# How to calculate TPR and FPR and plot ROC curves for object detection?

According to its Wikipedia page, receiver operating curves are created by plotting the TPR vs. the FPR at various discrimination thresholds where:

TPR = TP / (TP + FN)

FPR = FP / (FP + TN)


What would be the process of plotting this ROC curve with an object detection model? Can this only be accomplished with a multi-class object detection model and not single class?

To my understanding, we must pit a class against all other classes to come up with an ROC curve (at least specifically with obj det models). That is, if we have classes A, B, and C, then an ROC curve for class A would be class A vs B and C, and so on. It is impossible to have an ROC curve otherwise because we cannot calculate TN's and FN's with object detection of a single class.

If the above is correct, would the below be reasonable to calculate the ROC curve of class A vs B, C? (Specifically, is my understanding of FP's, FN's, TP's, TN's and TPR and FPR in this context at each iteration correct?)

1. Run inference on a test dataset, saving predictions in a list in the order of confidence scores (descending). A single prediction consists of a confidence score, bounding box, and label.

2. Iterate through the list of predictions. Calculate FP, FN, TP, TN at each iteration where:

a. False Positive = model predicted an object as A when the object is not A (could be B, C, or nothing) or the A bounding box does not exceed the IOU thresh.

b. False Negative = model predicted an object as B or C but it was not B or C, or the B or C prediction was correct but the bounding box did not exceed the IOU thresh.

c. True Positive = model correctly predicted class A and the A bounding box exceeds the IOU thresh.

d. True Negative = model correctly predicted class B or C and the B or C bounding box exceeds the IOU thresh.

3. With these values at each iteration, we then add them to a global count of each. For eg. global_false_positive += iter_false_positive).

4. With each global value at each iteration, we can calculate the TPR and FPR up to that confidence score (row). This (TPR, FPR) pair is a coordinate in the ROC curve.

5. Plot FPR vs TPR. This gives us the ROC curve for Class A vs B and C. Repeat the two for B vs A and C and C vs A and B.

True Negative (TN): Does not apply. It would represent a corrected misdetection. In the object detection task there are many possible bounding boxes that should not be detected within an image. Thus, TN would be all possible bounding boxes that were corrrectly not detected (so many possible boxes within an image). That's why it is not used by the metrics.

So, no TN, no FPR, no ROC curve!

Metrics like TPR, FPR, and AUC-ROC are defined for the binary classification problem. When you have more than two classes it is necessary to first transform the problem into a binary classification problem. The usual strategy for doing this is called one vs. all (although the nomenclature is not very standardized) and is exactly what you intuited it should be: treat one class as the positive class and all others as the negative class. This gets you one ROC curve per class.

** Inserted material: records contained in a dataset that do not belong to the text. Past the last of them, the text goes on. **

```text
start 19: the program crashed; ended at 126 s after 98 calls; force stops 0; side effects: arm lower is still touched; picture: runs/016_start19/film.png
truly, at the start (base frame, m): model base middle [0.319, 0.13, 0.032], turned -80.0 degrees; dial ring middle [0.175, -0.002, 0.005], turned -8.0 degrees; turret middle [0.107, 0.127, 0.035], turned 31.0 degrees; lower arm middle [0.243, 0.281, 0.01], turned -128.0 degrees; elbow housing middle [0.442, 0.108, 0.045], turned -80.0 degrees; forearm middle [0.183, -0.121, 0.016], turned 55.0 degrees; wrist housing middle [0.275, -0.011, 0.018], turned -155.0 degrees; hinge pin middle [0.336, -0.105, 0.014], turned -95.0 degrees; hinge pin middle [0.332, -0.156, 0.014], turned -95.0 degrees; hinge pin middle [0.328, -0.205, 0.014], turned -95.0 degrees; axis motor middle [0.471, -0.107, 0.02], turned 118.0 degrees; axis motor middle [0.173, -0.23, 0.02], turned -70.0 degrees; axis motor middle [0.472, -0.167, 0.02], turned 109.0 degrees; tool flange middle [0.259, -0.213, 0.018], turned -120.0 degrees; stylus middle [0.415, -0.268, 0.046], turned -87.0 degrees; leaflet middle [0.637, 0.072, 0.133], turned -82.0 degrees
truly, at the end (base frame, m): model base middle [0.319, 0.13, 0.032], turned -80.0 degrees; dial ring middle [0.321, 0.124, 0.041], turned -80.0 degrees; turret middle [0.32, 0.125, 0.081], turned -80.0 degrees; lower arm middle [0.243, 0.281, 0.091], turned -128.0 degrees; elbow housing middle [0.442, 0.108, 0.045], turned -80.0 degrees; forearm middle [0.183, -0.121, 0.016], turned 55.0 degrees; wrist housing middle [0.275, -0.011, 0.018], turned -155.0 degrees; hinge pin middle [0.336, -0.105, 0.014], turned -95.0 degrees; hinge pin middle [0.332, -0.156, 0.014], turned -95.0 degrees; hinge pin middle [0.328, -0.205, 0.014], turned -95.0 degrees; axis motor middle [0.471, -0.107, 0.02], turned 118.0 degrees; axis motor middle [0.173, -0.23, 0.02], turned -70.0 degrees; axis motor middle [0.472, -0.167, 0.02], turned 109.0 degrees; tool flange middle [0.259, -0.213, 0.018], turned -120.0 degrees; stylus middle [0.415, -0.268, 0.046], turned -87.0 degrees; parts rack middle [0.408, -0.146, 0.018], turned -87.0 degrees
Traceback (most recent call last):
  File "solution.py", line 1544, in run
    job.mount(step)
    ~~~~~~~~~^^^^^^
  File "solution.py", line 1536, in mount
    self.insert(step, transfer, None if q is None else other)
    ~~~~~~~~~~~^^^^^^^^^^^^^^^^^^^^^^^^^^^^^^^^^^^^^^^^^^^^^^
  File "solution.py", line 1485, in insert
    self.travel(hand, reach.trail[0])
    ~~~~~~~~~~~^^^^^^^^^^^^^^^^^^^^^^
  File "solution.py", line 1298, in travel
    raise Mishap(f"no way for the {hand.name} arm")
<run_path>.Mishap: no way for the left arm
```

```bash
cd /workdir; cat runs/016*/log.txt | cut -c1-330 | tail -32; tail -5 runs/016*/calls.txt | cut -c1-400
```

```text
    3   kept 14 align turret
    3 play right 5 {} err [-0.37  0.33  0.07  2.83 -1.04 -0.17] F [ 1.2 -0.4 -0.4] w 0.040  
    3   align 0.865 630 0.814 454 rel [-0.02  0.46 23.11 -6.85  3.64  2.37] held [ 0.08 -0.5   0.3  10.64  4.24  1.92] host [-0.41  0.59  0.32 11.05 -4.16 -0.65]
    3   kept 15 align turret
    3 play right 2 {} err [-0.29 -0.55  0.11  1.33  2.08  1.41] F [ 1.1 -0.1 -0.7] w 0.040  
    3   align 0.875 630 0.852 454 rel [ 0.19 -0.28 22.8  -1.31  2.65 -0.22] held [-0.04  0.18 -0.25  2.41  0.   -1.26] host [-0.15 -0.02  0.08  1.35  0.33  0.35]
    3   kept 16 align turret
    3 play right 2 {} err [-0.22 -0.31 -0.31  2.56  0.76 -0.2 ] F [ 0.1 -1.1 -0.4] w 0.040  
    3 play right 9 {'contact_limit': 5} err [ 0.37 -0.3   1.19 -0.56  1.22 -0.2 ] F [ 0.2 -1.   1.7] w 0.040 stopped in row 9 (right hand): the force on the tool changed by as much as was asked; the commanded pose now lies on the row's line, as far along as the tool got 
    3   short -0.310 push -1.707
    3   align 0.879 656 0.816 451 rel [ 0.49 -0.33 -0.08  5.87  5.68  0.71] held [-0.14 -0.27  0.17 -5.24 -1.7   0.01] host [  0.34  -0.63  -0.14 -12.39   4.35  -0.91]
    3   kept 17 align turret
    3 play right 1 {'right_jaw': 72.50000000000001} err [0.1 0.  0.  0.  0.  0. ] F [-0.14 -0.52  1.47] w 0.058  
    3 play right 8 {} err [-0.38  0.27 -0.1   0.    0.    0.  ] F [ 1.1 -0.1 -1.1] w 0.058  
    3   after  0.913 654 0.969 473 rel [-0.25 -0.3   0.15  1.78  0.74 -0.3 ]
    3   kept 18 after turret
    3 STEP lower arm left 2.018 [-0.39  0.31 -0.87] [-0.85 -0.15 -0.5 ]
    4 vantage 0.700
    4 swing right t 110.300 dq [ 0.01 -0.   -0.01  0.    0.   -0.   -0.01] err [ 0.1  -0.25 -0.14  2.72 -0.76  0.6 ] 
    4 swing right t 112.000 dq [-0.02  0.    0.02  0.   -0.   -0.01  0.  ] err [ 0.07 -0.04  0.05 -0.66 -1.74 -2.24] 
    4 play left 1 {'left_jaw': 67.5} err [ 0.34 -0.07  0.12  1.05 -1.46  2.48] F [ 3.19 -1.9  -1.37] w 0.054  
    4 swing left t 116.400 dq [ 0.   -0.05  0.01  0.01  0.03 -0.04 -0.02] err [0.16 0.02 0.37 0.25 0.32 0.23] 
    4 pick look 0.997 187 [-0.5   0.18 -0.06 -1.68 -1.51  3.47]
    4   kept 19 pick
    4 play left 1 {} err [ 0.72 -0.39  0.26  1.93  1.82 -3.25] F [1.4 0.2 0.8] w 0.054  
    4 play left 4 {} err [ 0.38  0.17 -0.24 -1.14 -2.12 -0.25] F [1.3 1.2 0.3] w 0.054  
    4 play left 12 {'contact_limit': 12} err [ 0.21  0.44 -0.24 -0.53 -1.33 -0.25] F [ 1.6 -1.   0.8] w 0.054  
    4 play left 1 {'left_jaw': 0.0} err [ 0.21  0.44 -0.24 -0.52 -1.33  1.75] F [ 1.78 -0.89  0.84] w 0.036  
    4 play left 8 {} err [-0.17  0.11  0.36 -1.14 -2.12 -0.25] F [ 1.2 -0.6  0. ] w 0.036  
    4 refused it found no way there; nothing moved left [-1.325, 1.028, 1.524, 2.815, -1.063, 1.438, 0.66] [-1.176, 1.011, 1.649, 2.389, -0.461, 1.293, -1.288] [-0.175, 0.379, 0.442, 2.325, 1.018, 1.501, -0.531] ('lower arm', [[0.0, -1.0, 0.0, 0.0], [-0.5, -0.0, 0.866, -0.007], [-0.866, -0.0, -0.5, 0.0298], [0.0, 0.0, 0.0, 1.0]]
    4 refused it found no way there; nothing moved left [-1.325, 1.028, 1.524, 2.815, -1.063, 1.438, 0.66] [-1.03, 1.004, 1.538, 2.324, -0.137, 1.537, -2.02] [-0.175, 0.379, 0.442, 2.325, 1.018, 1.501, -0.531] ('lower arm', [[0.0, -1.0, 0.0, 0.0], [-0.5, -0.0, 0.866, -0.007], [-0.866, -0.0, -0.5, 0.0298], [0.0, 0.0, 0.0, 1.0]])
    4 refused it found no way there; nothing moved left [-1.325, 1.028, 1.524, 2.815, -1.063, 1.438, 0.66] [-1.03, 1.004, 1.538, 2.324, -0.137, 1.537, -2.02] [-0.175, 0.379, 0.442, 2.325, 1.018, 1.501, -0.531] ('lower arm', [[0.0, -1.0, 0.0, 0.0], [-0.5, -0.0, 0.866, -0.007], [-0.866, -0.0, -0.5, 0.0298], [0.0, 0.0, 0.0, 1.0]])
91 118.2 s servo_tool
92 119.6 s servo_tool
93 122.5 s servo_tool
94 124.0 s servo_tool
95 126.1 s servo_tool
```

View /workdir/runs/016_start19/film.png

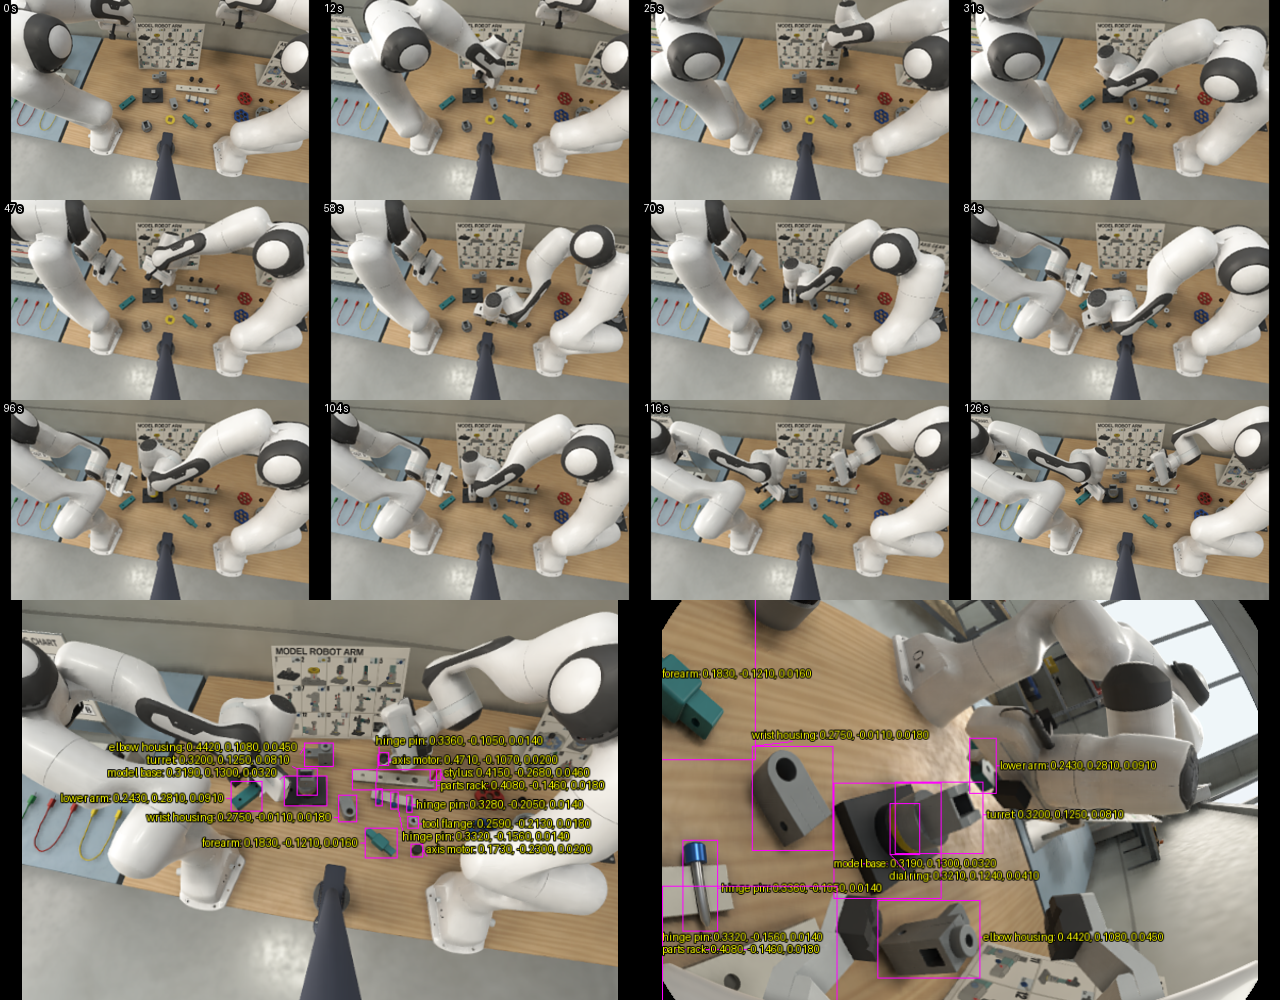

There are actually two common strategies for combining such metrics into an average across all classes: micro averages and macro averages. The macro average simply computes the metric for each class, then averages them together. The micro average is closer to what you propose, and adds together the numbers of true positives and false positives before taking ratios. Arguably the micro approach is less misleading, but that's grossly simplifying. Read the linked answer for a more detailed discussion.

The strategy you outline for drawing a combined ROC curve is basically to compute the micro averaged TPR and FPR for a series of thresholds, then draw an ROC curve from that. That certainly gets you a curve but I'm not sure I would still call it an ROC curve. As the curve goes up, the model is probably doing better in some sense, although I would worry that it would obscure the trade-offs being made under the hood.

Personally, I would find such a chart difficult to interpret. I would prefer to see aggregate metrics like accuracy (which is defined for the multiclass problem.) That is how results for ImageNet are usually reported, for example. Aggregate $$F_1$$ scores or AUC scores computed via micro averaging might also be interesting. Too much information obscures; we want a single metric that simply represents "goodness." Such single number metrics could be used for hyper-optimization, for example.

It is usually more instructive to look at misses than abstract ROC curves. For example, when an algorithm misclassifies a "housecat", does it label it a "tiger" or a "bulldozer?" Does it fail in bad light, from unusual angles, when the image is inverted or rotated, or in black-and-white? These insights more directly lead to concrete actions that can be taken to improve the algorithm or augment the training data.

You mention image detection and metrics like Intersection-over-Union which suggest you are interested in the object localization problem - finding where exactly in the image the object is located. The ImageNet challenge defines a metric for that, which you can find on their website.